GREENSBORO, N.C. — Golf is a game of streaks, and Carl Pettersson wants to ride this hot surge as long as possible — perhaps all the way through his adopted hometown tournament.

Pettersson shot an 8-under 62 on Thursday — the best opening round of his PGA Tour career — to take the first-round lead in the Wyndham Championship.

“We get on a good run, you’ve got to keep going and it seems like when you’re playing well, you never think you’re going to play bad,” Pettersson said. “When you’re playing bad, you never think you’re going to play well.”

David Mathis and Tim Clark were a stroke back, Tom Gillis, Scott Stallings and Troy Matteson shot 64, and Matt Every had a 65 in the final event before the FedEx Cup playoffs.

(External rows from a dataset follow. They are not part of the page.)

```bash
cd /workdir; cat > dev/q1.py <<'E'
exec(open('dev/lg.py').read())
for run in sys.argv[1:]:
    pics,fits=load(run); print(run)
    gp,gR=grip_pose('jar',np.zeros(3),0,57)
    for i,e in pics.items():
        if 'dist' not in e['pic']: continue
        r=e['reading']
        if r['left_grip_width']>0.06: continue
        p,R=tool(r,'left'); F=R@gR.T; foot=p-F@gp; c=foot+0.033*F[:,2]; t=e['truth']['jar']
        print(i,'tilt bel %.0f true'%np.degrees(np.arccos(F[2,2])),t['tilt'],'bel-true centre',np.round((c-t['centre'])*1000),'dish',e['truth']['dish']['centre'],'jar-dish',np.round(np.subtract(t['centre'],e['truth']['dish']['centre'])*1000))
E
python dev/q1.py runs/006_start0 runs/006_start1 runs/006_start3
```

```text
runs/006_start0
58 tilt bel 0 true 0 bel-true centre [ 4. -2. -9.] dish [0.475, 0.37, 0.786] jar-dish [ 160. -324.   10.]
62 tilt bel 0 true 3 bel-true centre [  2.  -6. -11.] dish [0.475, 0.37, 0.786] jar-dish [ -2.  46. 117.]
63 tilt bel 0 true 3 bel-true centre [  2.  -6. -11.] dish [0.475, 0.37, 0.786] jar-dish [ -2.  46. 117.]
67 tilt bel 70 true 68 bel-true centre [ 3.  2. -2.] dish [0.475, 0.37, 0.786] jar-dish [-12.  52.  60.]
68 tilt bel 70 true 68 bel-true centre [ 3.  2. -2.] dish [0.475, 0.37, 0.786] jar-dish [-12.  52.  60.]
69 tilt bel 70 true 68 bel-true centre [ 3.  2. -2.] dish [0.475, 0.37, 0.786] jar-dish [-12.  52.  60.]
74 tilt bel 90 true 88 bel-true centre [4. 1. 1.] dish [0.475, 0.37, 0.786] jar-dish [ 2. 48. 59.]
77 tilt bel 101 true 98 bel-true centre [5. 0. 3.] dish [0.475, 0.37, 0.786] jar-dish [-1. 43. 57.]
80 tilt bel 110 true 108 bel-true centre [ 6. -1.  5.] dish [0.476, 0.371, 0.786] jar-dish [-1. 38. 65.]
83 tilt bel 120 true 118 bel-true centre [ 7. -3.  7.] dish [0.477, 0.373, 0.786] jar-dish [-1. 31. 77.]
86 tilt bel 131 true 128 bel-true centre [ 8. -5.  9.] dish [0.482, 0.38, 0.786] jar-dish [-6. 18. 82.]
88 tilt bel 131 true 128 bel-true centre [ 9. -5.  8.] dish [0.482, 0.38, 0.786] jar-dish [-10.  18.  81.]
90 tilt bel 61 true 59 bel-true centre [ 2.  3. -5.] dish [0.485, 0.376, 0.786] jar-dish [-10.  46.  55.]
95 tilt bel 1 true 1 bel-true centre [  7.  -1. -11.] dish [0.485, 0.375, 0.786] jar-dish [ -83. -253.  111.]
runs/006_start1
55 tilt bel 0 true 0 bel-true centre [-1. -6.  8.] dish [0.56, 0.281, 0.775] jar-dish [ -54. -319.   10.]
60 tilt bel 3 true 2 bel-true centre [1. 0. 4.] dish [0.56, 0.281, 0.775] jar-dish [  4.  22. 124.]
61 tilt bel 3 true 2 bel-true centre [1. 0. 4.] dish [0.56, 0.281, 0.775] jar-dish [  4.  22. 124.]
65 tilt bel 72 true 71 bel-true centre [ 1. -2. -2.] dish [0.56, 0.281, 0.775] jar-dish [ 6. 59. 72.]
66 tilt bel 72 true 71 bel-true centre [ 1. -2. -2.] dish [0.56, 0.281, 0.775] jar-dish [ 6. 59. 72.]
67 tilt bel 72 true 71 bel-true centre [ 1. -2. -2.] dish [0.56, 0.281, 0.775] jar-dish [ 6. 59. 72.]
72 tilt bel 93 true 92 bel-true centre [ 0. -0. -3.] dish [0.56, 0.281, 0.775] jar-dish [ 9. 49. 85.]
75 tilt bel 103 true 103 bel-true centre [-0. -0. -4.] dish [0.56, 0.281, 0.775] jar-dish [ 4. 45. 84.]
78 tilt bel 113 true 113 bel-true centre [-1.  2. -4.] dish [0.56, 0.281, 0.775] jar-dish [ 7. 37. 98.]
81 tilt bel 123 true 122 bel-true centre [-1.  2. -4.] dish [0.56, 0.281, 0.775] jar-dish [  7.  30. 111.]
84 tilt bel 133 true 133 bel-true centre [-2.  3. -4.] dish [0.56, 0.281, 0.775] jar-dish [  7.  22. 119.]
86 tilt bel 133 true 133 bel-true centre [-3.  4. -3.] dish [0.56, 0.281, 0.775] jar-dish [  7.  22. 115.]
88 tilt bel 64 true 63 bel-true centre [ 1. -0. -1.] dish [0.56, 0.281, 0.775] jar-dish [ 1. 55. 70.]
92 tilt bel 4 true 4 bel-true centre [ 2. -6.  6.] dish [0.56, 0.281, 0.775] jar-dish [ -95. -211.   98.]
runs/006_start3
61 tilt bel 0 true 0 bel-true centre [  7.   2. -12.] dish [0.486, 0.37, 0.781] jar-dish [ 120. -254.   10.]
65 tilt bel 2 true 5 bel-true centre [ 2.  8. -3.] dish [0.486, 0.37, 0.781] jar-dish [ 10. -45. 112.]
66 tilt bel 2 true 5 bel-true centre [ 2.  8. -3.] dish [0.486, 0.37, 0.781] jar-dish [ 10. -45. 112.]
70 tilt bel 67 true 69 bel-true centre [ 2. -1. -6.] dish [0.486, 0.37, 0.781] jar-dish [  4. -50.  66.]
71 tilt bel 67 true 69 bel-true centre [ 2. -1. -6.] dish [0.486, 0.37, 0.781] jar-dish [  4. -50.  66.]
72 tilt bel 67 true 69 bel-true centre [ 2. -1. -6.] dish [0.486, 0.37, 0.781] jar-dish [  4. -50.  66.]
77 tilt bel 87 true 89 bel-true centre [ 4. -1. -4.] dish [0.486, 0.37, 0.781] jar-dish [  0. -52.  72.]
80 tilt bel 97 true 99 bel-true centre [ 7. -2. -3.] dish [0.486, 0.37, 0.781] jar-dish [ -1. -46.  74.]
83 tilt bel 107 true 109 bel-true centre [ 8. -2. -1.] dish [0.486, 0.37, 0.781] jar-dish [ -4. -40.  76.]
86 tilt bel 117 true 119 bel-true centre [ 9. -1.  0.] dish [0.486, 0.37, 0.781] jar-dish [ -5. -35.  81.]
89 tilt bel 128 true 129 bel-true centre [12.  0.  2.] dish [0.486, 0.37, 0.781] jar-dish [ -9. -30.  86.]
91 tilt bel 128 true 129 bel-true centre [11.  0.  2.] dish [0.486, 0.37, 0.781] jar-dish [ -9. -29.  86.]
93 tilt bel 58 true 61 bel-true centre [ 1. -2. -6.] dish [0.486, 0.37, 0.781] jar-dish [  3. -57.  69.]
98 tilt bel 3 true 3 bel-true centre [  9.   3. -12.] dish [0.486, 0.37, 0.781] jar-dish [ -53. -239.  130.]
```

The top of the leaderboard had a decidedly local flavor. Pettersson went to high school in Greensboro and lives in Raleigh, and both he and Clark played at North Carolina State. Mathis grew up in Winston-Salem, played collegiately at Campbell and lives north of Raleigh in the town of Wake Forest.

Pettersson, a Swede who became an American citizen during the offseason, had his best round at Sedgefield Country Club since 2008, when he set the tournament record with a second-round 61 and went on to win.

Starting on the back nine, he reeled off consecutive birdies on Nos. 5-8 to move to 8 under. He had a chance to match his record on No. 9, but pushed his 30-foot birdie putt roughly a foot right of the hole.

Despite that, it was yet another strong round for Pettersson, who won the RBC Heritage in April and has five top-10 finishes this year, including a tie for third at the PGA Championship last week. It would have been a second-place finish had he not been assessed a two-stroke penalty for grazing a leaf with his backswing while hitting out of a lateral water hazard.

Pettersson was part of one of the most closely followed threesomes of the day, joining U.S. Open champ Webb Simpson (Wake Forest) and Davis Love III (North Carolina) as previous winners of this tournament who played at Atlantic Coast Conference schools. The league was founded here in 1953.

That helped make the first round feel a bit like the ACC tournament.

“Playing with two ACC guys, there’s a lot of ‘Go Pack’ and ‘Go Heels,’” Simpson said.

Some of those N.C. State cheers could have been saved for Clark, a star with the Wolfpack in the mid-90s before Pettersson enrolled. He was bogey-free and had an eagle on the par-5 No. 5. He landed his second shot roughly 8 feet from the flagstick and sank the putt for one of the 11 eagles on that hole.

“I’ve got to keep pace with Carl,” Clark said. “When he goes low, he really goes low. If I’m able to hang in there, it’s going to be a lot of fun.”

Mathis may not have those ties to the ACC, but he did have another reason — aside from the obvious — for wanting to leapfrog Pettersson: They both play the same Hasentree course in north Raleigh.

“Man, I sure would have liked to have clipped him by a shot today,” Mathis said, laughing.

That bit of levity masked the sense of urgency he’s facing in his final chance to qualify for the playoffs. Mathis, who has just one top-10 finish this year, arrived at No. 136 on the FedEx Cup points list and the top 125 qualify for The Barclays.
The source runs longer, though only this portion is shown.